The partnership is the latest turn in a long saga of Edmonton attempting to green its fleets.
The University of Alberta is the latest entity to join the City of Edmonton’s longstanding work to reduce emissions on its fleet of city vehicles.
On Jan. 27, the university announced a partnership with the City and Diesel Tech Industries (DTI), a technology and engineering company focused on innovative transportation tech for commercial fleets and heavy-duty vehicles, to research ways to better integrate hydrogen fuel into the City’s vehicles—including its buses.

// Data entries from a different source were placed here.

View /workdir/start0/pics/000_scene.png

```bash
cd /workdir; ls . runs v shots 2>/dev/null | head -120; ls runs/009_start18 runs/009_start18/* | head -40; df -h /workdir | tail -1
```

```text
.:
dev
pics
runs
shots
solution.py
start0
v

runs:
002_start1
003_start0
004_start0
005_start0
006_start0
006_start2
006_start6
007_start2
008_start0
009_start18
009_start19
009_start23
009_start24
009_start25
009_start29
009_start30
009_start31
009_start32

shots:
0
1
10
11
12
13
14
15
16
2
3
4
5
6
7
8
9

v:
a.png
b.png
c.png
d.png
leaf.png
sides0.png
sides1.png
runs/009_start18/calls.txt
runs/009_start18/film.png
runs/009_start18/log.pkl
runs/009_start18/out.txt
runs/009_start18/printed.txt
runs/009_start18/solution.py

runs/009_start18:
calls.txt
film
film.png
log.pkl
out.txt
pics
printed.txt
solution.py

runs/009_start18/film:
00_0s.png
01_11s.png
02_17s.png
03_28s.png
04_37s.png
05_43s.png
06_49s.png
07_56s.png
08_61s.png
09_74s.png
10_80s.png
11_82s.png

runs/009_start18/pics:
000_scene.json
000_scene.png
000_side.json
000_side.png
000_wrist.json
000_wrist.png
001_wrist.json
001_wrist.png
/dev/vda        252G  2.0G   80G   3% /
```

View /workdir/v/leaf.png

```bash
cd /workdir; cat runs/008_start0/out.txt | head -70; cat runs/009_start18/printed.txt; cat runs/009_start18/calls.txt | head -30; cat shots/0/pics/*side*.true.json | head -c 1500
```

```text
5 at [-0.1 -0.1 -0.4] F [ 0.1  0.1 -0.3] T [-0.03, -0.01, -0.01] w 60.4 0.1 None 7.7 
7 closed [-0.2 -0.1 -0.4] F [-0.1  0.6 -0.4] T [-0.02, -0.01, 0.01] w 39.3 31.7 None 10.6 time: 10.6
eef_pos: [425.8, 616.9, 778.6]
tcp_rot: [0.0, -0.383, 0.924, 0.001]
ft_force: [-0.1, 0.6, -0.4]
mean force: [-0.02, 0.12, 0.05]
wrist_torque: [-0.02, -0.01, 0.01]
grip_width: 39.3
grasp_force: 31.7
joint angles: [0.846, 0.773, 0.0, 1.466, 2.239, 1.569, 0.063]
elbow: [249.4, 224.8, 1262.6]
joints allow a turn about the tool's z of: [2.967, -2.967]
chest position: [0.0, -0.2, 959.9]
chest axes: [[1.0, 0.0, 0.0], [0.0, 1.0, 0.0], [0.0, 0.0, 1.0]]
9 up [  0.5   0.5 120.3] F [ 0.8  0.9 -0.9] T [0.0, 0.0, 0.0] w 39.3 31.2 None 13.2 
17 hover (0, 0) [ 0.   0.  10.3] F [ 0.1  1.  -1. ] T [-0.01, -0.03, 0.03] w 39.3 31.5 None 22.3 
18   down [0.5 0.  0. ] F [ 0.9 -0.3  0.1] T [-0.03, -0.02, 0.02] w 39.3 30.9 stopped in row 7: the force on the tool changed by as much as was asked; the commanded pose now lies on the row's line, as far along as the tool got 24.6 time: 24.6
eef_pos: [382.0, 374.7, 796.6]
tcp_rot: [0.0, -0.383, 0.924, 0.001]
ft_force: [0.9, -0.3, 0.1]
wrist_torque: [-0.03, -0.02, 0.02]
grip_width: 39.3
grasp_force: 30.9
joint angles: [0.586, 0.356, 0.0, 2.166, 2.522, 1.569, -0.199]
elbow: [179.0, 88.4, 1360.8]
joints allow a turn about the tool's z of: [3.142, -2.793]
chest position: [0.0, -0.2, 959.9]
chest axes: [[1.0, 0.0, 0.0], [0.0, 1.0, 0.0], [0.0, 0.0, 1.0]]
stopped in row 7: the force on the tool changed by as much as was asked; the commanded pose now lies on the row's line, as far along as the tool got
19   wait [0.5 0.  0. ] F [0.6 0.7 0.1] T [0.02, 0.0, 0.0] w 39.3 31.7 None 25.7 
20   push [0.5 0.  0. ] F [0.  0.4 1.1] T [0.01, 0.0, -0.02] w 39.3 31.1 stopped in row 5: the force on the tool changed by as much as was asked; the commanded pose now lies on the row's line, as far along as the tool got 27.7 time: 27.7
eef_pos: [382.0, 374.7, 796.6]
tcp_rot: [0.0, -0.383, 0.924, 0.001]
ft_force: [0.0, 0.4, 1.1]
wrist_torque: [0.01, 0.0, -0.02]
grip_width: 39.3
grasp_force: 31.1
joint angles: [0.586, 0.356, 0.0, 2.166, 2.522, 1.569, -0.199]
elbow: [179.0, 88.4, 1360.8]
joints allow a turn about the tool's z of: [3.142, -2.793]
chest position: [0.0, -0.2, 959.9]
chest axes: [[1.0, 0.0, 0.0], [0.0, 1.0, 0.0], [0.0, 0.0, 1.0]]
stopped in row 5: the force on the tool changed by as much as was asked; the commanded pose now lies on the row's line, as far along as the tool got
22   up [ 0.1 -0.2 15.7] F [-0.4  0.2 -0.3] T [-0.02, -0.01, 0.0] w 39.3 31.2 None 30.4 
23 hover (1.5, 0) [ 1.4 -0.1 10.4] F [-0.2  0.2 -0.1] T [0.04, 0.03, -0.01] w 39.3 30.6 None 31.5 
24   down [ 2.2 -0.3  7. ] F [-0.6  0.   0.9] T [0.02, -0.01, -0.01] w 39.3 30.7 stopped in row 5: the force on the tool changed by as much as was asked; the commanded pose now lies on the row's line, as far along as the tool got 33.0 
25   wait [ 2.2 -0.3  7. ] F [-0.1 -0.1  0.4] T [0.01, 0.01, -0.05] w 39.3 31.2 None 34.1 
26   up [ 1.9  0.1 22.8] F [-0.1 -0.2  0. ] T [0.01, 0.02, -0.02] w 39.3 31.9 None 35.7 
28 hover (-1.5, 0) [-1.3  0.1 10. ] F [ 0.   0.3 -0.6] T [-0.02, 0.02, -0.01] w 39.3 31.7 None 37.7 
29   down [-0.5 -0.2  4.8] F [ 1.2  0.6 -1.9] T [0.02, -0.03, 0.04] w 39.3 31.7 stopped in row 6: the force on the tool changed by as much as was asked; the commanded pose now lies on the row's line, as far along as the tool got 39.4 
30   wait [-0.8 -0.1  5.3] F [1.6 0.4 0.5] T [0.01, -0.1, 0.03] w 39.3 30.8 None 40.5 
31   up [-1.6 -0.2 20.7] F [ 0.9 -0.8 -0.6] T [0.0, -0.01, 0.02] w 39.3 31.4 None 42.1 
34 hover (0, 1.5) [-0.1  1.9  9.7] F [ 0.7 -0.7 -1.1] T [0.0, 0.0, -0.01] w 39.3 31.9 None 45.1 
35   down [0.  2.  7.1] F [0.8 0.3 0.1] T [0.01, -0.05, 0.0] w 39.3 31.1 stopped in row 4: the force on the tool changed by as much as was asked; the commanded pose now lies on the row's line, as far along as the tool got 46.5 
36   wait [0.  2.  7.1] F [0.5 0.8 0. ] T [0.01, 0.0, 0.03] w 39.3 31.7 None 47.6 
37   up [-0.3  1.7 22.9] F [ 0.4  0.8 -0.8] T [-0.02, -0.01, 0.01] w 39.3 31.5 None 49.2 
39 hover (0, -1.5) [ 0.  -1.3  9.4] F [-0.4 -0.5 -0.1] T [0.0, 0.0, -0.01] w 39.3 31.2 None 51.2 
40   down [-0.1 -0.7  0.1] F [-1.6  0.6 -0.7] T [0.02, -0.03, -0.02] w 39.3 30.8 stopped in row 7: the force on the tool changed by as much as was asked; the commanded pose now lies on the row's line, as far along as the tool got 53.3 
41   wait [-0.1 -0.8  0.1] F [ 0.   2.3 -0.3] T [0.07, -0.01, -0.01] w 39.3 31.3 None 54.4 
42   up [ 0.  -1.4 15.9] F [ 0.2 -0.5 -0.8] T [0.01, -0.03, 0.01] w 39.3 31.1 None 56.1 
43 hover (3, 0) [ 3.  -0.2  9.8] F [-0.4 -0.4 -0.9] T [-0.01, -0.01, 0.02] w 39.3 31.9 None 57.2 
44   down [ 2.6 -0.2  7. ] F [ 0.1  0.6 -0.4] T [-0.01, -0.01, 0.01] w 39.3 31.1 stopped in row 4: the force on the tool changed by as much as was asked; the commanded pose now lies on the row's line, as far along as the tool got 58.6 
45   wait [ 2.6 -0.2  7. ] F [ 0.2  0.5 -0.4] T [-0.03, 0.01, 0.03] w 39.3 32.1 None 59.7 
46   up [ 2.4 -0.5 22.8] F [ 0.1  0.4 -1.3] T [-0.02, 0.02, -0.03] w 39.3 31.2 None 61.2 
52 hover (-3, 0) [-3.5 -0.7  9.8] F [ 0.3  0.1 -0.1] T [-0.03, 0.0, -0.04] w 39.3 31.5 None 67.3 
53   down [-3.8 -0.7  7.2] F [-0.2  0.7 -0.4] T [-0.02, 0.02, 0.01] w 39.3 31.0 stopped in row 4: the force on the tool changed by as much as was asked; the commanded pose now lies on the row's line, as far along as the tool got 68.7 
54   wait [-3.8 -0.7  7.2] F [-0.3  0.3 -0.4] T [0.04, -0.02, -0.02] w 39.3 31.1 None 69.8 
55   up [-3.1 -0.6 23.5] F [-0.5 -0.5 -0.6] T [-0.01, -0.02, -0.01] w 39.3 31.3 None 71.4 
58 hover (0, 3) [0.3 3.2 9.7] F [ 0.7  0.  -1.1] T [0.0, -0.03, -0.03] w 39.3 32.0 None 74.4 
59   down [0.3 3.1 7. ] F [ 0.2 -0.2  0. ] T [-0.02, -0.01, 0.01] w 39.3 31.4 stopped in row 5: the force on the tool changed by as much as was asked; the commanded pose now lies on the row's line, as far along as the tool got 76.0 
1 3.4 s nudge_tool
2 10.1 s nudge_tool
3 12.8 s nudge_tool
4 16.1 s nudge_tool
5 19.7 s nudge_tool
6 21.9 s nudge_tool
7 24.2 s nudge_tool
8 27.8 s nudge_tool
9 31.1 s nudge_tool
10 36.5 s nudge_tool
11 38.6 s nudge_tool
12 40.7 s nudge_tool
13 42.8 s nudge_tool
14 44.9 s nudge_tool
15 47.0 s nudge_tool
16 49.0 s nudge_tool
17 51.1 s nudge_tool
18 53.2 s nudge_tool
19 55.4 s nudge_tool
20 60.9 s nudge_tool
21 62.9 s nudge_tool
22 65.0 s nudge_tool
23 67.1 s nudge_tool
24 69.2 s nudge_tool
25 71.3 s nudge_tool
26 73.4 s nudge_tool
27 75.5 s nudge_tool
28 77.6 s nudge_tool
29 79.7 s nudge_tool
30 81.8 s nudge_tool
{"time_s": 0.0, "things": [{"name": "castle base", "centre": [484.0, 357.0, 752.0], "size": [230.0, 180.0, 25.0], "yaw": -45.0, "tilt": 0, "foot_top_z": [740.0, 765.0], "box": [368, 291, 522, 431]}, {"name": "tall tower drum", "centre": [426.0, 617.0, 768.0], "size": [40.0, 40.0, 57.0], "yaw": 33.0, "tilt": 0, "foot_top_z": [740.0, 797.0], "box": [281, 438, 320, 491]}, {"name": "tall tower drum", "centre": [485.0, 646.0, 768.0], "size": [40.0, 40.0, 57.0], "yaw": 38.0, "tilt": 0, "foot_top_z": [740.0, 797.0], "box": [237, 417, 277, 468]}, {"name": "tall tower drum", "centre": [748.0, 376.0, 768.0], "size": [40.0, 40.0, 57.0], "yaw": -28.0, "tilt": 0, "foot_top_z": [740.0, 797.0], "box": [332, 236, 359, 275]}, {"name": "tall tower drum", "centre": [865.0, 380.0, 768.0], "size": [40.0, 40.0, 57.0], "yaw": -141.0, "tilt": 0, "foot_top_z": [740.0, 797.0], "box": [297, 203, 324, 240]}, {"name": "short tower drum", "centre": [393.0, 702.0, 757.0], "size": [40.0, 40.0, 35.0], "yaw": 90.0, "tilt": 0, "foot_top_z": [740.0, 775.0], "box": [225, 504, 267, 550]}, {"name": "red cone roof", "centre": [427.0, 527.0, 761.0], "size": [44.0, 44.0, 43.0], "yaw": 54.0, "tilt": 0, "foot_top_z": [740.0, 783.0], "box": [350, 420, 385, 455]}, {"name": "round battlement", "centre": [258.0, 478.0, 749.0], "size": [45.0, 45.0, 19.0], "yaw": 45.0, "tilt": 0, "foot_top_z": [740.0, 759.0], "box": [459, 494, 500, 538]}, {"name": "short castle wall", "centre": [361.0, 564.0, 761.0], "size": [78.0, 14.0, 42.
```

Dr. David Gordon, professor at the university’s Department of Mechanical Engineering and co-principal investigator of the project, said the partnership is exploring ways to improve hydrogen combustion and dual-fuel hydrogen-diesel combustion in engines, and to determine the emissions reductions that can be achieved.
“What is the maximum amount of hydrogen fuel you can get into a diesel engine with the minimal amount of effort on retrofitting?”
Dr. David Gordon, University of Alberta.
“The project is: What’s the maximum amount of hydrogen you can get into a diesel engine with the minimal amount of effort on retrofitting?” Gordon said. “So instead of replacing the engine, can we retrofit it to run on hydrogen?”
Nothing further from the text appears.